Sunday, March 18, 2012

Stylistics -- "People Make the World Go Round" (1972)


Big men smoking in their easy chairs
On a fat cigar without a care

Like the previous 2 or 3 lines, this one features a song that is mentioned at a key moment in What It Was, the new novel by George Pelecanos:  


George Pelecanos was born in Washington, DC, in 1957.  He worked as a dishwasher, a cook, and a bartender and sold women's shoes before publishing his first novel – A Firing Offense – in 1992.  What It Was is his 18th and newest novel.  (Yes, I've read all 18.)  

Pelecanos's books are set in and around Washington, DC, where I have lived since 1977.  One critic has said that Pelecanos owns Washington like the author Raymond Chandler owned Los Angeles.

His novels aren't set in Georgetown or Capitol Hill, and they don't feature politicians, lobbyists, FBI agents, or Russian spies.  

Instead, they take place in working-class neighborhoods in DC (which are predominantly African-American) or the close-in Maryland suburbs (which are predominantly white).  

George Pelecanos
The heroes of his books include private investigators and DC cops, but also record-store clerks, short-order cooks, animal-control officers, and TV/stereo salesmen.  The bad guys are often very bad indeed, and are almost always involved either directly or indirectly in the trafficking of illegal drugs.

*     *     *     *     *

One reviewer has said that Pelecanos writes "urban westerns," and that is as good a description of his books as any I have read.  

Pelecanos is a fan of western movies – his favorites include The Magnificent Seven, Once Upon a Time in the West, The Wild Bunch, and The Outlaw Josey Wales – and his books often build to the same kind of good-vs.-bad confrontations that are characteristic of classic westerns. 

Ben Johnson, Warren Oates, William Holden, and
Ernest Borgnine in "The Wild Bunch" (1969)
But his books have elements of classical Greek tragedy as well.  His heroes are flawed characters who have to learn painful lessons – they undergo what Aristotle called anagnorisis, or "a change from ignorance to knowledge."  

*     *     *     *     *

As I previously noted, Pelecanos's books are full of music – he always tells you what the characters are listening to on the radio when they are driving in their cars, or what is playing on the jukebox at the neighborhood bar.  

Sometimes I suspect that Pelecanos picks a song just because he likes it so much and wants his readers to like it, too. 

But more often than not, Pelecanos has a reason for choosing a particular song for a particular scene.  The song featured in the previous 2 or 3 lines, "Love the One You're With," is playing on the radio of Derek Strange's black '70 Chevrolet Monte Carlo when the protagonist of What It Was is tempted to cheat on the woman he loves with a sexy client.  

"People Make the World Go Round" is playing on the radio in Strange's car while he is talking with a possible witness to a murder, an unemployed Vietnam veteran who spends his days sitting outside his invalid mother's apartment, watching the world go by.  

Strange invites the vet to sit in his car – it's starting to rain – and they talk about Vietnam and the DC riots that broke out after the murder of Dr.

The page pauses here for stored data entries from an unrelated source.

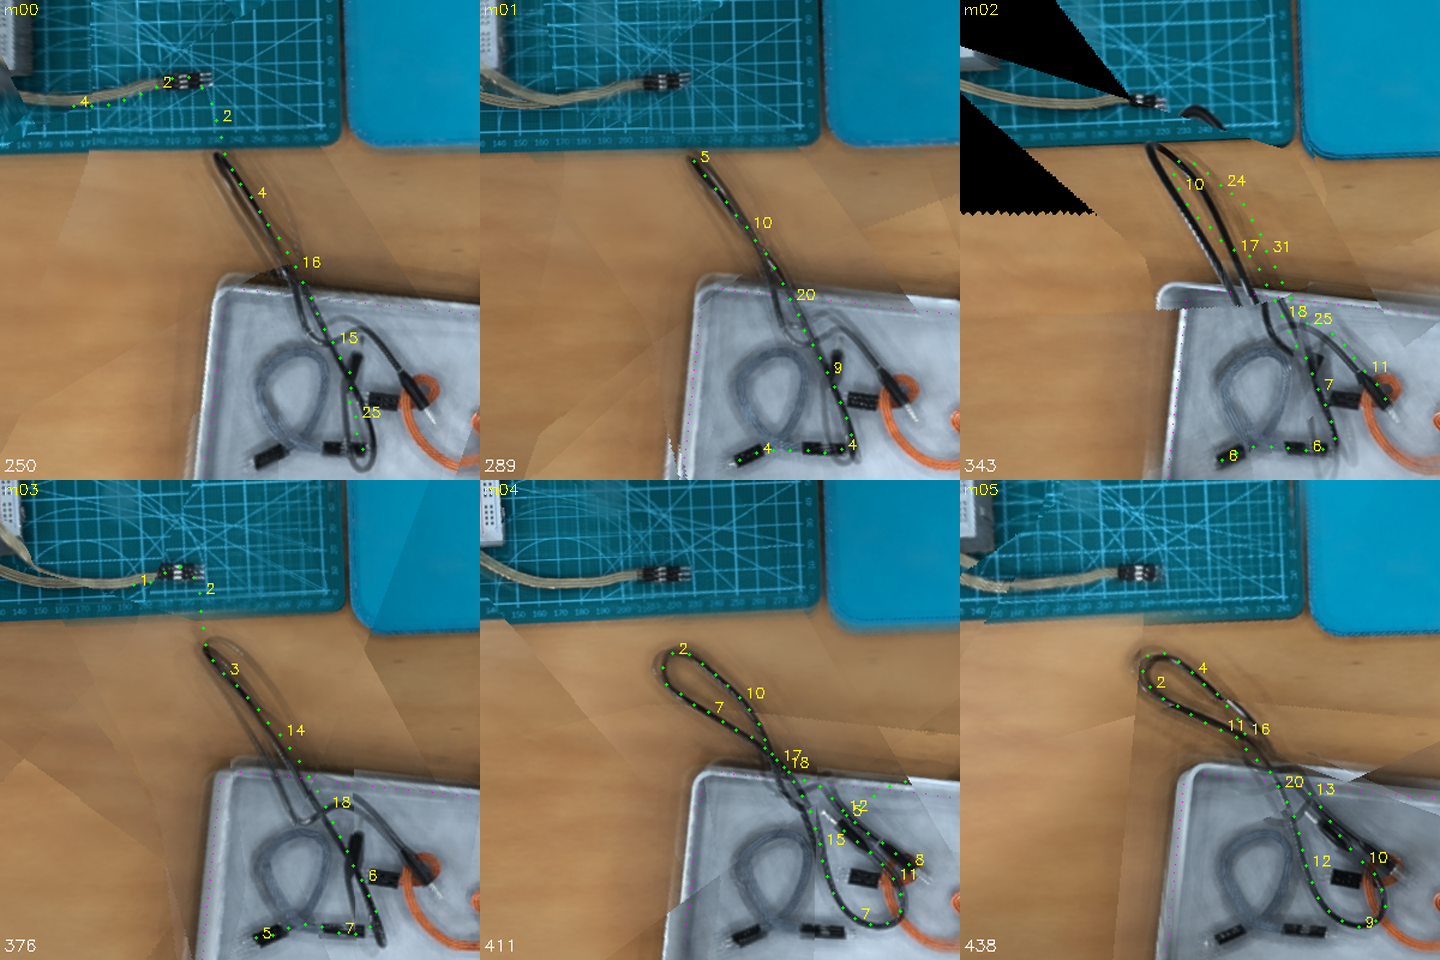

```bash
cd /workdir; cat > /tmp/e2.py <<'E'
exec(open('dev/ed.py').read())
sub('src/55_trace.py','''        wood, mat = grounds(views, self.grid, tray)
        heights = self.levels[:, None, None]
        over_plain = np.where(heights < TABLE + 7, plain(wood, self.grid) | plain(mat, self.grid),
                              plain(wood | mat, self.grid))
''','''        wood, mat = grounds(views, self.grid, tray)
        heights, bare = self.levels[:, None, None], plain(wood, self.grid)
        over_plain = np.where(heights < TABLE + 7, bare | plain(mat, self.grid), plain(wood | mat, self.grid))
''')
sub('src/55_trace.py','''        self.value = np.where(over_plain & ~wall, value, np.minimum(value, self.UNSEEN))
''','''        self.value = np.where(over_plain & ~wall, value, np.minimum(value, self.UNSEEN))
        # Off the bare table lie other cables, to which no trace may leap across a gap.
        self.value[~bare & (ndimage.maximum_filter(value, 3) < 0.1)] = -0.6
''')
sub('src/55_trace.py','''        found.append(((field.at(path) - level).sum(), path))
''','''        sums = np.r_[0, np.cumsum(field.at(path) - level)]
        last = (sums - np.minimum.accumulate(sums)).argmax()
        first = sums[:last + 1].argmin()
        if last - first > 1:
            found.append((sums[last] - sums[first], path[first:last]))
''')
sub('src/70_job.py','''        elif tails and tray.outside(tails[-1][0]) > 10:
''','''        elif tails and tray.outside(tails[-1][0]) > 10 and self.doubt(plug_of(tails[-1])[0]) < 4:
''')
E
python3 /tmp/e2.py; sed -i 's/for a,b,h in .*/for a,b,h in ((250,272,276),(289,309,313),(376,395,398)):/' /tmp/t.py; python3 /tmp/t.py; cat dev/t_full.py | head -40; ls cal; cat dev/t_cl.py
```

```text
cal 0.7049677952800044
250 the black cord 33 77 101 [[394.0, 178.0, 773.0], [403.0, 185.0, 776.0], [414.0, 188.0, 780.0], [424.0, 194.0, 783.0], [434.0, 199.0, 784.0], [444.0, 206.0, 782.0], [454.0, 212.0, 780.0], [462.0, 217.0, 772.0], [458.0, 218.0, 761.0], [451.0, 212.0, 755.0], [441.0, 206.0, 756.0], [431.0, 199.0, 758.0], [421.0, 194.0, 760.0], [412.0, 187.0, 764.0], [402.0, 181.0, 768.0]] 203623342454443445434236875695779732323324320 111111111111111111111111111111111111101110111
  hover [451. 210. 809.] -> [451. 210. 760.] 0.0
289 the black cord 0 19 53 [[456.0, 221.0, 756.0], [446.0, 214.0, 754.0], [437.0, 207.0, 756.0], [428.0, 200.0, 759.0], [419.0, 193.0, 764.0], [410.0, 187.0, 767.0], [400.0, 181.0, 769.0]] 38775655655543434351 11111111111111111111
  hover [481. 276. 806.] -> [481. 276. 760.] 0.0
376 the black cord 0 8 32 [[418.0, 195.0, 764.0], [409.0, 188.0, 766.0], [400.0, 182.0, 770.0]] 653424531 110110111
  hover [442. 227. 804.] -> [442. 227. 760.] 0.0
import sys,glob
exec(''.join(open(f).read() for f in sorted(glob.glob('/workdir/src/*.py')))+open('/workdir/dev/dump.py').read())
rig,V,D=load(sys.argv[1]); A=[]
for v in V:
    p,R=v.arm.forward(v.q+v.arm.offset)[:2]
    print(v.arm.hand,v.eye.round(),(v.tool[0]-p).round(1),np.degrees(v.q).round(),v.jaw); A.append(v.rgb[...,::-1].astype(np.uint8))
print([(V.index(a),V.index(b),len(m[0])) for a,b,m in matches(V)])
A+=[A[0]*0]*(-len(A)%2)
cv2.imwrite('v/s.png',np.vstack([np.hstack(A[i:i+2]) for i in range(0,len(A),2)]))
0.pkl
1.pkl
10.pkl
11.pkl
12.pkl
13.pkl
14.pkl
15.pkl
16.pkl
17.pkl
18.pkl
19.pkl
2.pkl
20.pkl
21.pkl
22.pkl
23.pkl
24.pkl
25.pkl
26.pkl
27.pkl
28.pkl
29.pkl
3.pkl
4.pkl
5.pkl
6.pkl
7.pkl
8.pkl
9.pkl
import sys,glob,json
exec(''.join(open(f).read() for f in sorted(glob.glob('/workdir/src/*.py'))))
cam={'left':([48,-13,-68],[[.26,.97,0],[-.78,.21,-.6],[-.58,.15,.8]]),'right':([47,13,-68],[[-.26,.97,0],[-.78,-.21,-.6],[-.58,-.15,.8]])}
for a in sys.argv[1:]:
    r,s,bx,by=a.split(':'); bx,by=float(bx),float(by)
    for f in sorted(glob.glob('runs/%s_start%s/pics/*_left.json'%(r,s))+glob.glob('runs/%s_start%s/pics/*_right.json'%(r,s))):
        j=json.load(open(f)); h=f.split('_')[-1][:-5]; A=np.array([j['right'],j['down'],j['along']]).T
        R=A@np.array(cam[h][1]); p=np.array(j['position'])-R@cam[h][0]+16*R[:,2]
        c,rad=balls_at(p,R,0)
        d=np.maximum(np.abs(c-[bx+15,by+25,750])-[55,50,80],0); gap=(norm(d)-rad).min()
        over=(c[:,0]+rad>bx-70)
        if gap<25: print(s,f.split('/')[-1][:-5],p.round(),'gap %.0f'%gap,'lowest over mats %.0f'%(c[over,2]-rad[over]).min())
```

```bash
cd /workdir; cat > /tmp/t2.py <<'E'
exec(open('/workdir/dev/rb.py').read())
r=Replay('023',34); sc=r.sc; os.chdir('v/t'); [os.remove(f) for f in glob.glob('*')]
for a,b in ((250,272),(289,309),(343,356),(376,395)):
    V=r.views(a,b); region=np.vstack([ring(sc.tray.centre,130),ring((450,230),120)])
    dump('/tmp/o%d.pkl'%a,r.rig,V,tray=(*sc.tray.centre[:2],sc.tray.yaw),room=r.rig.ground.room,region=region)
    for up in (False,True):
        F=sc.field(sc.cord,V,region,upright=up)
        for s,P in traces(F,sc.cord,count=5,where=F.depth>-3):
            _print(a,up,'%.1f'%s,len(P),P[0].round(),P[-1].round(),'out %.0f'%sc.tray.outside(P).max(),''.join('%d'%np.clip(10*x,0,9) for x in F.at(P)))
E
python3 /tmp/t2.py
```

Martin Luther King, Jr.

The new Stylistics song, "People Make the World Go Round," was on the radio and playing low, Russell Thompkins Jr.'s angelic vocals an apt, melodic narration to the life they were seeing, tableau-form, through the windshield.  On 13th, a tired woman shuffled down the sidewalk, carrying a bag of groceries.  A group of young girls double-Dutched on the corner, and on a nearby stoop a man was pleading with a woman, gesturing elaborately with his hands to make his case.
"City ain't all that different since I been back," said [the veteran].  "Little burned around the edges, maybe.  But still the same rough old ghetto."

"People Make the World Go Round" is an apt song for this scene.  Musically, the song is a dead ringer for a Burt Bacharach-Hal David song – right down to the tricky rhythm and the sound of the horn section.  It's easy to imagine Dionne Warwick singing this song. 


 But the song's lyrics have little in common with those of most Bacharach-David songs.  The first two lines set the tone for "People Make the World Go Round":
Trash men didn't get my trash today
Why? Because they want more pay

In the chorus, the singer sounds more resigned than angry:

But that's what makes the world go round 
The up and down, the carousel
Changing people, they'll go around 
Go underground, young man
People make the world go round

If life is a carousel, you may go round and round, up and down – but you always come back to the where you began.  

Horace Greeley said "Go west, young man," but the singer of this song's advice is "Go underground, young man."  Is he saying the best strategy for dealing with life in the ghetto is to give up and drop out?  Become a drug user or even a drug dealer to escape the frustrations of ghetto life?

Derek Strange rejects that advice.  His hard-working, God-fearing parents raised him right.  Unlike some of the kids he went to high school with, he never succumbed to the attractions of drink, drugs, and crime.  As What It Was demonstrates, he is far from perfect, but he at least tries to do the right thing.

Here's what Strange says to a client who asks him why he spends money to rent an office for his fledgling private-investigator business instead of simply working out of his car:

Kids in this neighborhood watch me open that front door every morning.  I think it's important for them to see a young black man going to work each day, building his own thing.  Don't you?